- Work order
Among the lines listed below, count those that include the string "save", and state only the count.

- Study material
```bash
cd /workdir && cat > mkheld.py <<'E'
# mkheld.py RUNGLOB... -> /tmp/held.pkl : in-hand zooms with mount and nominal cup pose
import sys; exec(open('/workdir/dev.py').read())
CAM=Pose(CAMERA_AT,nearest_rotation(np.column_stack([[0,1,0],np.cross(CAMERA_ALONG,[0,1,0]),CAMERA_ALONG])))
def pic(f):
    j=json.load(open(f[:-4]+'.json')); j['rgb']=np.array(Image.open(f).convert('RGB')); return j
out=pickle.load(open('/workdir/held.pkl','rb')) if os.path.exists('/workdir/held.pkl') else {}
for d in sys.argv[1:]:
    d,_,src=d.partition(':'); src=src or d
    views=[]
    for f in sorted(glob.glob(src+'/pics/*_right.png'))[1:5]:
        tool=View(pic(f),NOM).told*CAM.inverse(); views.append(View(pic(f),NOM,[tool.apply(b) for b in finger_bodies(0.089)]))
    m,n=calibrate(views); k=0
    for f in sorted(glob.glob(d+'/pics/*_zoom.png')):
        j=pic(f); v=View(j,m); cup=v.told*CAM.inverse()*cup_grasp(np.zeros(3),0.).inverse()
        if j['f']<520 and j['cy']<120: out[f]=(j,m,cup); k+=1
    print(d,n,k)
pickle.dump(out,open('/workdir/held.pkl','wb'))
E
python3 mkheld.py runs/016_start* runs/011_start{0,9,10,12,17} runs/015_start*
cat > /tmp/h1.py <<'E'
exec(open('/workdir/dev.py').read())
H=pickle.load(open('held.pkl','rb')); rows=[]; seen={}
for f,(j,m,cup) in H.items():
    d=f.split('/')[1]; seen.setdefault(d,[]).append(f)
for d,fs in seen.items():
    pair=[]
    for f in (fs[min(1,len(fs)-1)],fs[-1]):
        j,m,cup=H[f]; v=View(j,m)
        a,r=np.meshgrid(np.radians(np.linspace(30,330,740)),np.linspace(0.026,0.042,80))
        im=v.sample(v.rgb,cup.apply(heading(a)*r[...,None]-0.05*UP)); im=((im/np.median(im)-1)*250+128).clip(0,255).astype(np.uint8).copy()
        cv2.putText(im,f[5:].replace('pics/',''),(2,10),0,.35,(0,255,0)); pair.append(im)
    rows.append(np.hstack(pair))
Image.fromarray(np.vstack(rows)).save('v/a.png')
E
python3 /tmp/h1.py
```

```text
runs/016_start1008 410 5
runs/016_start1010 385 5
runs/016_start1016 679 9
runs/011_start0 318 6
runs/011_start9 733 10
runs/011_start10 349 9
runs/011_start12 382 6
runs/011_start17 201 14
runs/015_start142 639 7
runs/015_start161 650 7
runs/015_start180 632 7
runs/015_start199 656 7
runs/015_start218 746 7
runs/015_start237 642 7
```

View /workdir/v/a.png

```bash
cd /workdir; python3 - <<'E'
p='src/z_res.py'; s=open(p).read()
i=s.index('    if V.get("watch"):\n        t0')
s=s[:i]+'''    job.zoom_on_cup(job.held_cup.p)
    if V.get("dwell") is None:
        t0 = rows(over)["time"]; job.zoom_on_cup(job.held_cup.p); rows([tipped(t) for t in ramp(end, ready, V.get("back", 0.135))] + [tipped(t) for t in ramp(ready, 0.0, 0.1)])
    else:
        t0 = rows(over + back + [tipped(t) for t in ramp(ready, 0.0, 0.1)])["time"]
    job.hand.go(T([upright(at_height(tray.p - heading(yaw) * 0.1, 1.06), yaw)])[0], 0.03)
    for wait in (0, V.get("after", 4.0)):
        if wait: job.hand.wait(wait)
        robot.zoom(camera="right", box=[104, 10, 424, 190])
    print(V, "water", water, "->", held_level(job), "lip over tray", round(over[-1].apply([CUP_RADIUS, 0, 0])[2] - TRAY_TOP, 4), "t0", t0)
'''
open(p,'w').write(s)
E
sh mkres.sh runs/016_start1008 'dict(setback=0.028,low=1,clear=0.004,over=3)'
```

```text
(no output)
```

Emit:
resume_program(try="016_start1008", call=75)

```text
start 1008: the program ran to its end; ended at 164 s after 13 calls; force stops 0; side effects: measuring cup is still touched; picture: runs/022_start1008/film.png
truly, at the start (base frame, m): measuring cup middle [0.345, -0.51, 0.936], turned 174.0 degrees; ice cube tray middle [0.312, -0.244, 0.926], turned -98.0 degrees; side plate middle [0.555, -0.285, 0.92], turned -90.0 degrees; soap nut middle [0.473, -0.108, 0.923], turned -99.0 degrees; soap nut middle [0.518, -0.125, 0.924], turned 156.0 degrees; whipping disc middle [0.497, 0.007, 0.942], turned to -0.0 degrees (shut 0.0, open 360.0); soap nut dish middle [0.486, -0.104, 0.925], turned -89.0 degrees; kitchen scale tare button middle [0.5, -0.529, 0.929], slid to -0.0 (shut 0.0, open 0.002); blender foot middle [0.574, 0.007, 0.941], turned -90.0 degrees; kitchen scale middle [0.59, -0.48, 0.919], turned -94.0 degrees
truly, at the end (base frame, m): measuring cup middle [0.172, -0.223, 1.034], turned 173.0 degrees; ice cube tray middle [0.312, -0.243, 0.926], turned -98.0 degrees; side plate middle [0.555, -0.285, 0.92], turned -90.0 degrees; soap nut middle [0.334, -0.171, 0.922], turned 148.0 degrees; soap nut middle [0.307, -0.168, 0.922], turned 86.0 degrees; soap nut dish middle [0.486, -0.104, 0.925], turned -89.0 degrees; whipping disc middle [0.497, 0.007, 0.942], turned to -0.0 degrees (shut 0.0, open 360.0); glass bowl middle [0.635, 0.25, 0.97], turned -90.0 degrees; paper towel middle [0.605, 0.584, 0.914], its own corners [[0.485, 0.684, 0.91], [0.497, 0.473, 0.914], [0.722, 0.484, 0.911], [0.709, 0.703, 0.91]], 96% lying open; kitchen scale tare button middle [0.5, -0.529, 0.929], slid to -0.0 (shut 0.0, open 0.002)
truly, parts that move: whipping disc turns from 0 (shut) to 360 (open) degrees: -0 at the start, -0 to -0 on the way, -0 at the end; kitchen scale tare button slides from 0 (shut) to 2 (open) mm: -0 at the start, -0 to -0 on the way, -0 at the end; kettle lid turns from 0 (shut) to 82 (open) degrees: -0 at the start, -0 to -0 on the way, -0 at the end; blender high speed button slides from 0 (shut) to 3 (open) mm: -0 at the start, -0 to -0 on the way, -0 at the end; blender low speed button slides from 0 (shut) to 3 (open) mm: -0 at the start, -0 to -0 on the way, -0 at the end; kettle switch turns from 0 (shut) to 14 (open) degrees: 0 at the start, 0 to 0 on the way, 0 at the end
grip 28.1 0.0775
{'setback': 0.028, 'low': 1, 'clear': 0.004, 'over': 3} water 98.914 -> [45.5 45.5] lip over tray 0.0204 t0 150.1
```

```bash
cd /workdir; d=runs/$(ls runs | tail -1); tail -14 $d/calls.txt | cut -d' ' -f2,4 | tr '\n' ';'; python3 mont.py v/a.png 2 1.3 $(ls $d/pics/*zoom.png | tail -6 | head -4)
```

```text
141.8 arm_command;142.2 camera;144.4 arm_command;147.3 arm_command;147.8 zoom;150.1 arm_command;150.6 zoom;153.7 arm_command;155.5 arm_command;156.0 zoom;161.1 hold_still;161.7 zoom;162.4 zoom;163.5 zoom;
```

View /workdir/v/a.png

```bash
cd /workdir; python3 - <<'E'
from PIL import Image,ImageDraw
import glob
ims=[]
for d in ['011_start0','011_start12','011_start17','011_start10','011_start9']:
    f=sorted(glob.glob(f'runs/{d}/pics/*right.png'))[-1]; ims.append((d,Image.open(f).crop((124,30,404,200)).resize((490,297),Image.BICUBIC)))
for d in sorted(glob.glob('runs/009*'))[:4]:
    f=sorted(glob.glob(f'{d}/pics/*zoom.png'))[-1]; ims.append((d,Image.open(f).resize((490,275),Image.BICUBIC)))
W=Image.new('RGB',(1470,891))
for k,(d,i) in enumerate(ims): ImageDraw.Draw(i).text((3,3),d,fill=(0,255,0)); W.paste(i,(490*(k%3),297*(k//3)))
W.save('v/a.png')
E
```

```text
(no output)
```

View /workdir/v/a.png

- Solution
2